Que a qualidade seminal vem caindo no mundo é
praticamente uma certeza. Já as causas não são bem conhecidas. “Nosso
banco de dados não possuía informações sobre estilo de vida ou hábitos dos
pacientes, desta forma não pudemos correlacionar a queda a uma ou mais
causas”, afirma Anne. Mas há suspeitas.

Seu orientador, o ginecologista Luiz
Francisco Baccaro, da FCM da Unicamp, aponta alguns. “Vários autores
relatam que substâncias com efeitos similares ao estrogênio (hormônio cuja ação
está relacionada ao controle da ovulação e ao desenvolvimento de
características femininas), conhecidas como ‘desreguladores endócrinos’,
poderiam agir no feto do sexo masculino ainda no útero da mãe, levando a
problemas na função testicular”, diz.

Entre esses “desreguladores
endócrinos” estão substâncias químicas, presentes em pequena quantidade em
pesticidas, solventes e recipientes de plástico, por exemplo. Além dos fatores
ambientais, aspectos relacionados aos hábitos de vida também devem influenciar
a produção de esperma. “Alguns estudos demonstraram que o tabagismo e o
consumo de álcool em excesso podem diminuir a qualidade do sêmen”,
acrescenta Baccaro. “Além disso, um fator muito prevalente que influencia
nisso é a obesidade, que pode levar a um desequilíbrio hormonal. Um estudo
mostrou que homens com excesso de peso têm o esperma pior.”

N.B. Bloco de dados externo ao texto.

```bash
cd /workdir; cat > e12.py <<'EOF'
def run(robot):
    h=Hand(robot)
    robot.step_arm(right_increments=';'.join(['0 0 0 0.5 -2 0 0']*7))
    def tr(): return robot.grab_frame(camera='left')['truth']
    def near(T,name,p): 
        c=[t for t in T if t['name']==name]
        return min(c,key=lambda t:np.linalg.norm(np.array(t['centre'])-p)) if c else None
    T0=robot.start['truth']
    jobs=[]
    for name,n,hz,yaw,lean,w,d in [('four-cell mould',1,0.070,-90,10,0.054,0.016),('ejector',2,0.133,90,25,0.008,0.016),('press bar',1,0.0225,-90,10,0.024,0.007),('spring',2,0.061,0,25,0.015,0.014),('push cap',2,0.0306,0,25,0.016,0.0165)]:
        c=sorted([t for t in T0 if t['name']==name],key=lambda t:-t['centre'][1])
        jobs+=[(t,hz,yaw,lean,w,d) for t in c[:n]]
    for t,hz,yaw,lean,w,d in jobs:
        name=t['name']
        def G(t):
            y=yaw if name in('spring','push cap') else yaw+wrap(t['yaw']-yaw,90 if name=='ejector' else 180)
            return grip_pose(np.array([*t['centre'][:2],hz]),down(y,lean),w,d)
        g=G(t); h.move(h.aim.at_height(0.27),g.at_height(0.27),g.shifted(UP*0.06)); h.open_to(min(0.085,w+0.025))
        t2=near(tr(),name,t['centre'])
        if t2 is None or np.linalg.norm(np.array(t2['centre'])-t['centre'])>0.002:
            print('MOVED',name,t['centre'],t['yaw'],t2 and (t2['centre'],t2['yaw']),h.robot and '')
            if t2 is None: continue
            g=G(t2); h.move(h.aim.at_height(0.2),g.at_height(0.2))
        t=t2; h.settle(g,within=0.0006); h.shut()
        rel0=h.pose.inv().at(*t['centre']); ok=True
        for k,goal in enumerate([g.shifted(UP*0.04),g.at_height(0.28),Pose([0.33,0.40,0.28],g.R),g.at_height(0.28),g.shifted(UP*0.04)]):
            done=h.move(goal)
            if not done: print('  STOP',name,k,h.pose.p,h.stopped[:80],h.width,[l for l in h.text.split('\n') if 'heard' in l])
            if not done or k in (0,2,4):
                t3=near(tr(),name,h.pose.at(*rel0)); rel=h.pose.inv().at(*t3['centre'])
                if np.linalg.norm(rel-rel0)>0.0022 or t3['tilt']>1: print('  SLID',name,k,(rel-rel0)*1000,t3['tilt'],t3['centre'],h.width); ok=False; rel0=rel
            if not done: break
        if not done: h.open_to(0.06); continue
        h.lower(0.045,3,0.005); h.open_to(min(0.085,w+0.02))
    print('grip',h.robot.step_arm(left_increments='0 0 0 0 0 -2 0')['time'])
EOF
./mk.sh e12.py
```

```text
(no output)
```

Barroso cita outros suspeitos.
“O uso de telefones celulares têm aumentado as preocupações em relação ao
efeito das suas ondas eletromagnéticas na fertilidade”, afirma.

Estudo observacional recente, in-vivo e in-vitro, mostrou que os aparelhos podem causar uma diminuição da densidade, motilidade, viabilidade e morfologia dos espermatozoides. Hipertermia (alta temperatura) testicular também pode impedir a esperatogênese. Por isso, o uso de laptops próximo à genitália, utilização frequente de saunas e banheiras aquecidas estão entre os fatores considerados como possíveis causas da queda da qualidade do sêmen.